South Ribble Council has rolled out a new crackdown on gambling after members of the Council’s licensing committee shared their concerns about the rising number of problem gamblers in the region.
The Chair of the Licensing Act Committee at South Ribble Council, Barbara Nathan, explained that despite the fact that some gambling issues required nationwide changes rather than action on a local level, the Council was remaining focused on keeping gambling-related harm away from South Ribble residents. Ms Nathan further shared that the ongoing gambling crisis is “crippling” bank balances and also has a serious influence on local people’s lives.

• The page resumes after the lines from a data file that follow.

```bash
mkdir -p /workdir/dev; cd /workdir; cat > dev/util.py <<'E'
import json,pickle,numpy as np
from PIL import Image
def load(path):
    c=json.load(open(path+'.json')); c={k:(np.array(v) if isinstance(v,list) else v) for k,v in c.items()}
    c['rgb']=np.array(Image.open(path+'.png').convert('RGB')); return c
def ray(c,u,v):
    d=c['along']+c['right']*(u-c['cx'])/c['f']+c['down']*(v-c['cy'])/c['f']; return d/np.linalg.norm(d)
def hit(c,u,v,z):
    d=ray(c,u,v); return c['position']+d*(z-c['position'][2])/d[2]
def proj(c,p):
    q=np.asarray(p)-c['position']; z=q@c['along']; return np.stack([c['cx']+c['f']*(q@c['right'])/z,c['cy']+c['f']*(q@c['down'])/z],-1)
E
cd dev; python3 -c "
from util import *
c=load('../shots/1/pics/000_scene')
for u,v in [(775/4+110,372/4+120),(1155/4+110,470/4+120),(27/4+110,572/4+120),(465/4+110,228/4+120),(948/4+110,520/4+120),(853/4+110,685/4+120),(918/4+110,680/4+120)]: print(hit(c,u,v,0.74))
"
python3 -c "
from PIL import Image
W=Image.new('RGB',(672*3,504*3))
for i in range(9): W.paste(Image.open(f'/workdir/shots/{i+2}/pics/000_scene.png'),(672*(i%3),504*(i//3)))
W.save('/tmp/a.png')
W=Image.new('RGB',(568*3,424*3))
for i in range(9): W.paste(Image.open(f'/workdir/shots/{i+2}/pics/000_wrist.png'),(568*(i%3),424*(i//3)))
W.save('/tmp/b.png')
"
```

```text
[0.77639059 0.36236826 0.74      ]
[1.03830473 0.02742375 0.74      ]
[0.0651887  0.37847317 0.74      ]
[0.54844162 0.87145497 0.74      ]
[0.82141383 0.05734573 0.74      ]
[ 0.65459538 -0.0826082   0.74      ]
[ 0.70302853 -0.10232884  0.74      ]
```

As part of the measures which local authorities have taken in order to tackle gambling addiction among South Ribble’s residents, Blackburn Rovers F.C. and Preston North End F.C. were officially requested to remove all gambling advertising materials on the pitch. The District Council has also urged the Government to take further measures in order to prevent 16-year-old individuals from purchasing scratchcards. It is also planning to work in collaboration with Lancashire County Council to impose certain restrictions on people getting involved with online gambling.
The local authorities have decided to impose further regulatory measures after a new research commissioned by the UK Gambling Commission (UKGC) showed that 7% of the children between 11 and 16 years of age who had seen gambling advertising or gambling company as sponsor of a sports club confirmed that this had pushed them to gamble without them otherwise planning to do so.
More Minors Get Hooked after Being Exposed to Gambling Ads
According to the Licensing Act Committee’s boss, the local community needed to see increased awareness and change in attitudes towards the possible harm that could be inflicted by gambling. This is why the Committee pledged to continue advocating tougher rules and stricter enforcement.
South Ribble has become the first council in the borough of Central Lancashire which has started taking such measures in order to deal with gambling-related harm and especially with the rising gambling addiction rates. It is also the first one in the region which decided to carry out stop checks for unlawful underage gambling.
The latest annual research of the UKGC which was set to explore gambling behaviour among young individuals in the UK was issued in November 2018. According to the results of the survey, 14% of the children between 11 and 16 years had spent their own money on gambling in the week preceding the research – a result, which showed a 2% increase in these children number compared to the one reported in 2017.
As Casino Guardian reported earlier, the UKGC revealed that the most common gambling activities which involved underage individuals were placing private bets among friends, buying scratchcards of the National Lottery, placing money on so-called fruit machines in arcades, clubs or pubs and playing cards for money with friends.
What is even more concerning is the fact that more than half of children (66%) had become interested in gambling after seeing TV gambling ads. Gambling advertising on social media had influenced 59% of the children, pushing them to make a bet. There was also a significant number of minors who got oriented to betting after seeing a gambling company as a sponsor of their favourite sports team.